骨合唱と喉盗り、影犬の血
⸻
I 拍の欠落、二つの沈黙
海蝕洞の天井から落ちる滴は、さっきまで一定だった。
いまは二つ、欠けている。
地の打音と、鼻の高さ。ジュロムとエステラが持っていた拍が、洞の空気から消え、石の肌に空白として貼り付いたままだ。
死霊ノ王は、胸に浮かせた骨の王冠を指先で一度だけ撫で、洞の温度をさらに一度下げた。
骨の観客席――千の肋が息の代わりに風を通す客席は、ほとんど目に見えない拍手を続けている。骨の拍は人の拍より遅い。遅いのに、削るのが速い。
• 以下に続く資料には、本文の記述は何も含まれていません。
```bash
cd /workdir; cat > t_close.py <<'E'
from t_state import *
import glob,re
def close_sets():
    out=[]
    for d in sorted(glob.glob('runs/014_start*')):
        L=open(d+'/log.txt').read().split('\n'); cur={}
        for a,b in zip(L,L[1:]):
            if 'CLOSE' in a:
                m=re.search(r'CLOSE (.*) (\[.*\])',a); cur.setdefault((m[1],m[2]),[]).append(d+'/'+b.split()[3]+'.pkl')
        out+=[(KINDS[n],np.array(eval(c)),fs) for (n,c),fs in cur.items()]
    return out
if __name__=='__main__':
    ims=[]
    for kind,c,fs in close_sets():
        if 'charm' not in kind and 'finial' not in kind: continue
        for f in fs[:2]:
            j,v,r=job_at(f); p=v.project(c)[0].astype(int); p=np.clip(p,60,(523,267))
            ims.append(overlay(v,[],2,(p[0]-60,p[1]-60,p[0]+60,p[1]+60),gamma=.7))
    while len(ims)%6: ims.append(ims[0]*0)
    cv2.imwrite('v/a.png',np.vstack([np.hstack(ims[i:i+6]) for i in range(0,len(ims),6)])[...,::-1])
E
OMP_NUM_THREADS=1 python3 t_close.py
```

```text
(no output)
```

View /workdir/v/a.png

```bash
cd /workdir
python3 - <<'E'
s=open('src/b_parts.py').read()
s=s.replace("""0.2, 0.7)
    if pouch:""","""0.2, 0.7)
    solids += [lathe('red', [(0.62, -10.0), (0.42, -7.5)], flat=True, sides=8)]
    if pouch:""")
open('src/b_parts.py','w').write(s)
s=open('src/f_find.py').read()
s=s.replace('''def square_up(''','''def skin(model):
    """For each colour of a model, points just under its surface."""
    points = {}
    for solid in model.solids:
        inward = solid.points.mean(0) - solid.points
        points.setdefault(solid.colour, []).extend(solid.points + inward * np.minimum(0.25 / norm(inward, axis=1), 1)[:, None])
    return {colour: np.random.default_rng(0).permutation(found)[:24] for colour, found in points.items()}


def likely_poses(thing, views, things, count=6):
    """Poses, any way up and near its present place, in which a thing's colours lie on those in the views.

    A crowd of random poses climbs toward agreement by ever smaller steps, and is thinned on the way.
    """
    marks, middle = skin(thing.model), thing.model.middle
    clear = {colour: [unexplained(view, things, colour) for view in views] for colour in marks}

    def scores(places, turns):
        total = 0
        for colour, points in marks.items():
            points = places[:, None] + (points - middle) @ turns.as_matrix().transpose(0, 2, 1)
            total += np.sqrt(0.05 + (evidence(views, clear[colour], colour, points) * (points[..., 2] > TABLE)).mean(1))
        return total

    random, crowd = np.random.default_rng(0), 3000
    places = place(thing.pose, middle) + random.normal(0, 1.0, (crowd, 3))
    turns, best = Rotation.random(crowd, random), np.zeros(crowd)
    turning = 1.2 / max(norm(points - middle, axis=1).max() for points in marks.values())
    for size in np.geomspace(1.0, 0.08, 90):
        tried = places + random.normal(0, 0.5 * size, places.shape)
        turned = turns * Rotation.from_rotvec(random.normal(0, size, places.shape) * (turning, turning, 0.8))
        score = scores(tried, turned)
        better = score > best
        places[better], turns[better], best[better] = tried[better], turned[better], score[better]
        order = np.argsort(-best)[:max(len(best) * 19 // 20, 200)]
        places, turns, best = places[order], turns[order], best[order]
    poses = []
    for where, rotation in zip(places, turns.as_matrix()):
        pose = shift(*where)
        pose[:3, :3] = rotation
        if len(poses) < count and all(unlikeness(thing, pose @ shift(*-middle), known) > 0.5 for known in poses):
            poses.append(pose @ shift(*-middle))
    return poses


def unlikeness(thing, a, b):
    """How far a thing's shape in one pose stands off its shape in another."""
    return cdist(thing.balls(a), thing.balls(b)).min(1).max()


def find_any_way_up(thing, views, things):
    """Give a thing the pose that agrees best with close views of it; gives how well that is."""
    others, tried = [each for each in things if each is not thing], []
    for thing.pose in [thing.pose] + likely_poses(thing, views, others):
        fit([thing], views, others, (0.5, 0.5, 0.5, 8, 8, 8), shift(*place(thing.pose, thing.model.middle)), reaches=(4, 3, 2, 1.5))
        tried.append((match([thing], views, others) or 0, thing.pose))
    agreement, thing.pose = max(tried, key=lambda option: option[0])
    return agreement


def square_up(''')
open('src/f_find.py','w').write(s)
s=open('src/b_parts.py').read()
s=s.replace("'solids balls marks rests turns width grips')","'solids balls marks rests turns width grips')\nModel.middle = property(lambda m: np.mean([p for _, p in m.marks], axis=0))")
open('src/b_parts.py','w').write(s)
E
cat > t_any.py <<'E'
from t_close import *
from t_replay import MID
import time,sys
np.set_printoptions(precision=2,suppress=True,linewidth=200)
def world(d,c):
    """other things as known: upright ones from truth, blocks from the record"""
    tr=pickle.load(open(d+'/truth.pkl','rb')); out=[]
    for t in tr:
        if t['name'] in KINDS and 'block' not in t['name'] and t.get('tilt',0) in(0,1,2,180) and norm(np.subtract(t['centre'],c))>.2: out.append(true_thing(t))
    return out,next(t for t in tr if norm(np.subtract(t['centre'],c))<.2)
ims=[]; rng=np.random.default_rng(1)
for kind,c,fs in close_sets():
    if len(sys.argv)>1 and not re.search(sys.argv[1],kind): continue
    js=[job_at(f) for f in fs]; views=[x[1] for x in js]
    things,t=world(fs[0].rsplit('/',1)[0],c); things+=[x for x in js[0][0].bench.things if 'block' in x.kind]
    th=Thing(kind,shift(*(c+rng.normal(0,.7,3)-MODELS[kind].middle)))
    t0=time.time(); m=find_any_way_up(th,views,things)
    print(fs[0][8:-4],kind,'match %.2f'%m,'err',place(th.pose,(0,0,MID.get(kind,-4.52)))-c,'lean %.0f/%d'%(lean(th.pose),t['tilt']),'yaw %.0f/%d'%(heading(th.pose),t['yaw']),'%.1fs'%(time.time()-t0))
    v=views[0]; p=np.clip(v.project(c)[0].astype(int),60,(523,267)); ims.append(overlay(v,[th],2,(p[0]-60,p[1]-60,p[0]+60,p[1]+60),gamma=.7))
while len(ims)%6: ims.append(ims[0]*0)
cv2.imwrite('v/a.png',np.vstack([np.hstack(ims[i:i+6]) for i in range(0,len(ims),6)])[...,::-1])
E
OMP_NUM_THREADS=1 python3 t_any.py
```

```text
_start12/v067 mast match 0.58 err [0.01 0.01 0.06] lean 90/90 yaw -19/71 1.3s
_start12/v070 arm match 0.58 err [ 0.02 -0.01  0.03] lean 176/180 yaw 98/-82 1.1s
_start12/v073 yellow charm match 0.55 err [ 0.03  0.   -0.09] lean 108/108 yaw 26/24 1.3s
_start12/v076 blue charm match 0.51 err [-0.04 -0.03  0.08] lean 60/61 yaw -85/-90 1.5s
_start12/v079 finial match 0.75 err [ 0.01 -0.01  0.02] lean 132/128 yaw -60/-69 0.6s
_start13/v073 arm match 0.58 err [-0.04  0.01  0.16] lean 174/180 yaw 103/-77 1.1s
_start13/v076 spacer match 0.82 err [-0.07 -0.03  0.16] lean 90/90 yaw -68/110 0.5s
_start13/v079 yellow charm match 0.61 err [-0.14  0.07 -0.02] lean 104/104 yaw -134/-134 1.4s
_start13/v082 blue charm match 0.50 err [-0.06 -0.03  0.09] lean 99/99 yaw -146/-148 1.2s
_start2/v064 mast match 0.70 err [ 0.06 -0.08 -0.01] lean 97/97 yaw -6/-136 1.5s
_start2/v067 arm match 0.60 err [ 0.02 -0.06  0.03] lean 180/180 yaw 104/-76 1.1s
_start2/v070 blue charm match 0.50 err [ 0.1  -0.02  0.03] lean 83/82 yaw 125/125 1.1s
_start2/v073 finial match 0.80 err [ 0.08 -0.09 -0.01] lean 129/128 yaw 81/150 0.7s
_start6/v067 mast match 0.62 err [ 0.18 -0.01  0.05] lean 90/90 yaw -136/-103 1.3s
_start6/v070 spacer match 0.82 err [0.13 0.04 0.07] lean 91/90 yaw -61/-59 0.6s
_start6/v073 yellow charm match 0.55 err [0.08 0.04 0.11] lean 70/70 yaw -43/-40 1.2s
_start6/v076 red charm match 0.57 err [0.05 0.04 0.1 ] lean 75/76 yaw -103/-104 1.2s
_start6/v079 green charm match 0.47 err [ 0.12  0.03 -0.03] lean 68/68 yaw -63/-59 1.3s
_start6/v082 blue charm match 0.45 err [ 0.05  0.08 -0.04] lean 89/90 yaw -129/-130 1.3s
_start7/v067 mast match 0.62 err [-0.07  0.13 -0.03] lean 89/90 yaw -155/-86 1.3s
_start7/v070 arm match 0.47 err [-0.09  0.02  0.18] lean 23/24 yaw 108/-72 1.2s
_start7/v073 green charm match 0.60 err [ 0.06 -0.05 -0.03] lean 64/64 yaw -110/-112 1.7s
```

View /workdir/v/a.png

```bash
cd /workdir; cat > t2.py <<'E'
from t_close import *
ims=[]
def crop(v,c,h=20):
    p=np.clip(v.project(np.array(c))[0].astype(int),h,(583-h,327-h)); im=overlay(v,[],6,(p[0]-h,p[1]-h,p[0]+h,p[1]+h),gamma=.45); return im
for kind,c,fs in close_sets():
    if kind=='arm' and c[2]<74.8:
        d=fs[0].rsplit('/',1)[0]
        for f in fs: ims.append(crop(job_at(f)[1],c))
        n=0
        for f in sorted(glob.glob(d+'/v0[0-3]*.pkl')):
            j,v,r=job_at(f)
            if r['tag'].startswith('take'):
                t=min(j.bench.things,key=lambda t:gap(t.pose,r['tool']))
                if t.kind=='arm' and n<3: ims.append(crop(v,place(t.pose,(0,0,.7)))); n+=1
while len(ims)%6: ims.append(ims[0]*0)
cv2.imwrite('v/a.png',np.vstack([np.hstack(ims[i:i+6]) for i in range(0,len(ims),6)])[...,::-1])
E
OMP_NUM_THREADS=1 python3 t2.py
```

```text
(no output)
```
ナディアの喉にはわたしたちがいる。わたしは失われた。けれど、指揮の芯はぶれていない。
ヨハンは胸の銀を握り、低く落とす。
「鍵は胸に。鍵穴は“あいだ”に。――掴め」
ルーシアンが霧の層を増し、ミレイユは《ここ》を段ごとに縫い、ヴァレリアは袖の棘を礼の角度で置いていく。
ボミエは杖の結び目を抱き、耳をぴんと立てた。
「怖いけど、見るニャ。句点を足に、逃げないニャ」
⸻
II 骨合唱、胸腔のオルガン
王が胸の王冠を軽く弾く。
観客席の肋が一斉に膨らみ、洞の空気が吸われ、次の拍で吐き出された。
胸腔のオルガン。骨合唱。
その音は言葉を持たず、述語だけで進む。――奪う/整える/刻む。
音に合わせて床が波になり、立っているだけで踵から拍が剥がれ落ちる。
「対旋律で返す!」
ナディアの笛が二三/一四を逆さに折り、港の喉を対の流れへ導く。
ルーシアンは霧の段を拍の合間へ挿し、ミレイユは《ここ》を斜めに継いだ。
ヴァレリアの置いた刃が波の額で半拍止め、ボミエの**《スターライト・リム》が輪の縫い目を星で縫**う。
骨合唱は迷う。
迷いは怒りではない。ただ、整えようとする癖が足りなくなる。
王は笑わない。胸の王冠を一度、濁らせる。
⸻
III 喉盗りの半影
祭壇の影が薄く波打った。
中級吸血鬼――さっきエステラの喉を奪った半影の盗人が、音の谷から舌のように伸びる。指先の鏡刃が、次の喉を選別していた。
狙いは――ナディア。
わたしたちの喉。その主語ごと奪えば、合唱は黙る。
ヴァレリアがそこにいた。
「順番。最初に斬るのは、わたし」
棘が礼から斬へ、半度だけ傾く。置く刃の礼を保ったまま、切っ先で半影へ句読点を刺す――点と点を結び、線にする一閃。
ボミエの杖も同じ場所に点を落とす。
「二重句点ニャ!」
半影の皮膚は血を持たないが、速度を持つ。速度がもつれ、グリシェの手首が洞の壁へ縫い付けられた。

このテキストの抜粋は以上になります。